💿 Technical Specifications
The Film
"Spielberg's sci-fi masterpiece is as prescient today as ever."
Minority Report came out in 2002, which means we're due for a 25th anniversary celebration next year. While I doubt we'll see a proper anniversary edition of the film then, this latest 4K will have to make do.
The film itself is as brilliant, terrifying, and exciting today as it was a quarter century ago. Set in the near-future, though it might as well be today, Minority Report is the fable of John Anderton (Tom Cruise), a cop working for pre-crime, a program that arrests people before they commit a crime, based on the likelihood of their actions. This modern-day Oracle of Delphi operates through the power of the Pre-Cogs, pre-cognitive individuals, who witness murders in their dreams. Throughout the years since the program began, its trial city has grown into a safe, but totalitarian haven.
Then, one day, a red ball comes in, which means premeditated murder. Nobody in the division has seen them in years. The name of the suspect: John Anderton.
From there, as Anderton makes a run for it, proclaiming his innocence as the system turns against him, Spielberg ramps up the tension with every sequence and never lets go until the much-debated, and often misunderstood, final act.
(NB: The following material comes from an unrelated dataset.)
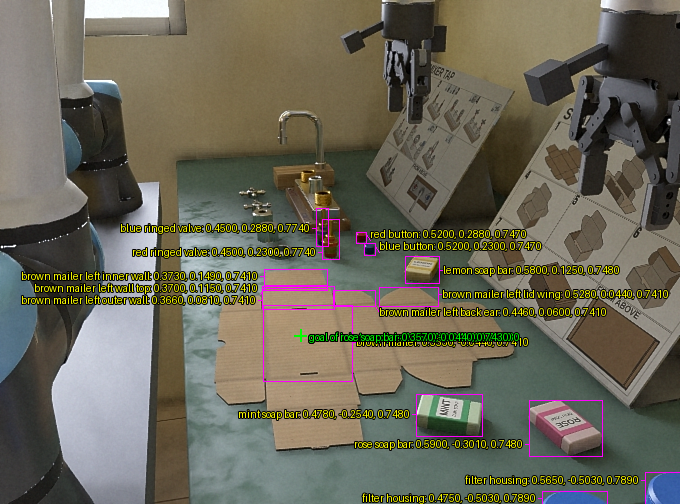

It is the second part of his unofficial running man trilogy, which began with A.I. and concluded with Catch Me If You Can, and continues Spielberg's at the time growing distrust of systemic policing, authority, and mob mentalities. He would later return to these topics with another unofficial trilogy of films: Munich, Bridge of Spies, and The Post, which further explored his disillusionment with both his national and spiritual homes.
Cruise is brilliant as Anderton, giving the tragic hero great depth and texture as a man who used the system as an outlet for his trauma, and now must face up to his own shortcomings on an almost biblical level. There's a Kafkaesque absurdity to his torment, and Spielberg even throws in storybook-like fantasy when Anderton meets an organ harvester who promises to help him avoid surveillance by replacing his eyes.
Like with A.I., Minority Report is a bleak, uncompromising vision of the future that is often mistaken for maudlin and saccharine. Yet watch how Spielberg hides in clues of a far more dire and dispiriting conclusion, and you'll see how the master of popcorn cinema knew all along that audiences would accept fake happiness any day over bitter truths, even if it was staring them right in the face.
Video quality
"Pristine visual fidelity."
Shot by the great Janusz Kamiński, Minority Report is a gorgeous, gorgeous film that looks just as amazing on 4K as it did on 35mm film in theaters. Spielberg and Kamiński favor heavy contrasts, blinding highs, and garish colorscapes for their totalitarian landscape, and the 4K restoration brings them to life beautifully.
For the best examples of this, check out the scene where the spiderling bots race through an apartment complex, and Spielberg pulls back to reveal how life is interrupted by jackbooted thugs. Every detail is pristine, and even the digital effects look surprisingly good for something that is nearing its 25th anniversary.
Elsewhere, the scenes where Cruise watches home movies in the dark are a great showcase for the impeccable black reproductions, and the chase down an alleyway on jetpacks really tests the limits of the HDR on any TV set.
All in all, this is a great showcase disc and a great reproduction of what we got in theaters two decades ago.
Sound quality
"An old, but still incredible sound mix for a classic."
This one is curious, as the sound mix remains the same as in the 2010 Blu-ray release, yet that DTS-HD Master Audio presentation is so good I'm not convinced we even need another one. But, it must be said, those waiting for a Dolby Atmos boost, especially for those big sequences where drones and spiderlings chase Cruise through the expansive setpieces, will just have to make do.
But that's a minor, minor complaint. Especially when the results are this good. The aggressive Master Audio mix is perfectly fine and features everything you could ask from a sci-fi film of this calibre. Dialogue is crisp and clear, big effects shake the room, and little details, like how the water trickles on multiple surfaces as Spielberg's vision of the future constantly feels like it's drowning under its own impossibility, are delightful.
It's not new, but it's near-perfect. That's hard to beat.
Extras
"DVD reproductions and not much else."
The extras are fine, but they're all 20 years old at this point, each one ported over from the DVD and Blu-ray releases, with nothing impressive at this point. They were great at the time, but it's such a shame that neither Spielberg nor Cruise was available to talk about their iconic partnership that produced some of the finest sci-fi movies in film history, or how Minority Report feels more and more prescient each year.
Spielberg is notoriously against commentary tracks, which is a shame, but one hopes that we could get at least some insight from the master before too long.
Verdict
"One of the best sci-fi films of all time gets a technically faultless disc that relies too heavily on ported features."
Minority Report is one of the best sci-fi films ever made and a brilliant adaptation of Phillip K. Dick's dystopian warning for our time. It has only grown more prescient as the years roll on, and Spielberg's bleak vision of the future is as scary today as it was when I was a teenager.